Recordar a identidade deste Corpo
Durante dois milénios, muitos filhos da Igreja – e inúmeros dos seus detratores – professaram a sua fé na morte da Igreja. Sempre que o fizeram estavam, simultaneamente, justificados e equivocados. E isto por uma simples razão: ignoraram a natureza singular deste corpo. Não se pode declarar a morte de um ressuscitado. Um ressuscitado já derrotou a morte. É-lhe imune!
A Igreja nunca foi uma associação meramente humana, e ainda menos uma organização. A Igreja, Povo de Deus, é o Corpo Místico de Cristo. A Igreja é um corpo vivo, animado por uma força que não vem dela mesma, mas que é recebida como dom: o Espírito Santo. E contra o Espírito, a morte nada pode.

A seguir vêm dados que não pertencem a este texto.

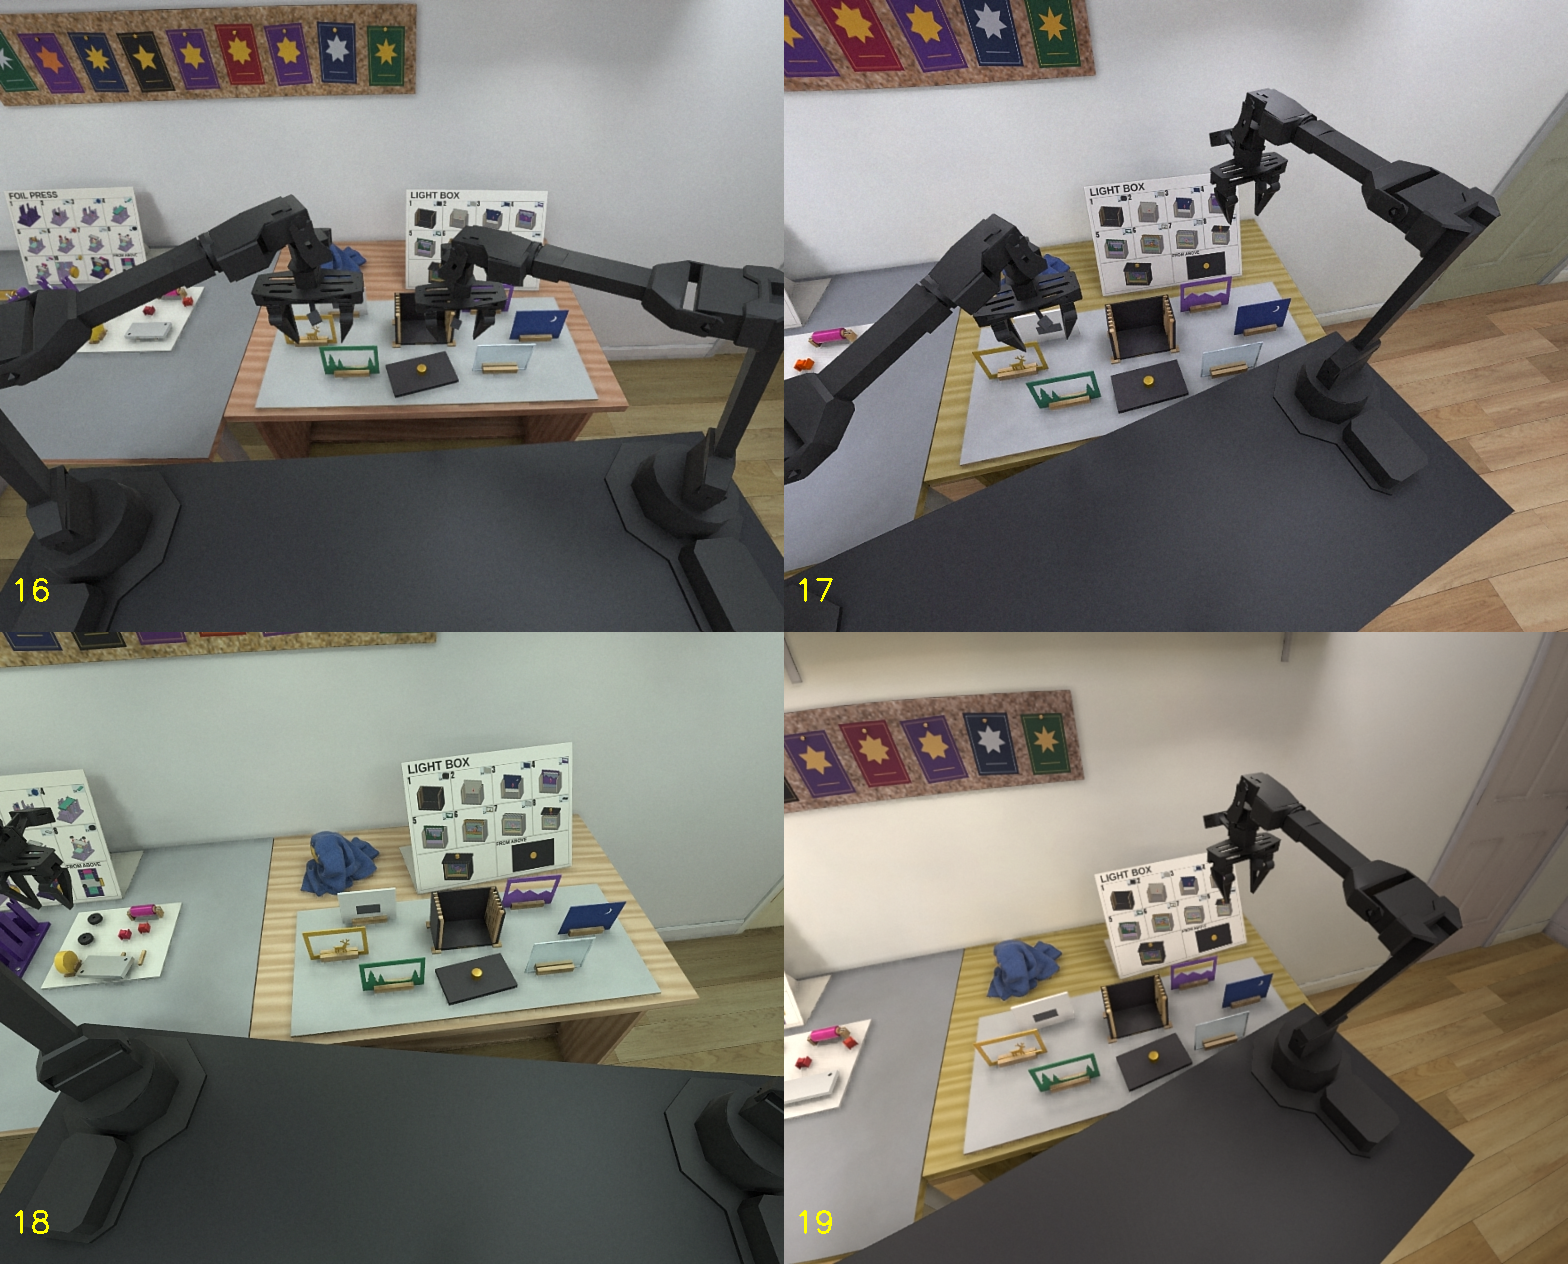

Se a Igreja não fosse assistida por Deus, já teria desaparecido. E isto não é razão para nos gloriarmos como Igreja, mas sim para refundar a nossa confiança em Deus. A Igreja está onde cada um dos seus filhos está.
As portas do Inferno, isto é, o mal, a morte, todo o pecado, inclusive a maquinação, o egoísmo, a inveja, a malquerença, não têm algum poder contra a Igreja de Deus. Estes somente corroem as estruturas e as práticas que, apesar do Espírito, insistimos em instaurar.
Se a Igreja não fosse assistida por Deus, já teria desaparecido. E isto não é razão para nos gloriarmos como Igreja, mas sim para refundar a nossa confiança em Deus. A Igreja está onde cada um dos seus filhos está. E persiste no tempo apesar de nós, porque ela é muito mais do que nós, é muito mais do que a soma das suas partes: é o Espírito que a congrega, a sustenta e a lança no tempo.
Compreendo que alguns aleguem que isto é mero espiritualismo barato ou superstição pura. Contudo, quando olho a nossa história e somo os vários episódios em que desmentimos com obras o Evangelho, em que pecámos como Igreja, em Igreja e contra a Igreja, sinto-me confirmado quando digo que a Igreja existe apesar de nós.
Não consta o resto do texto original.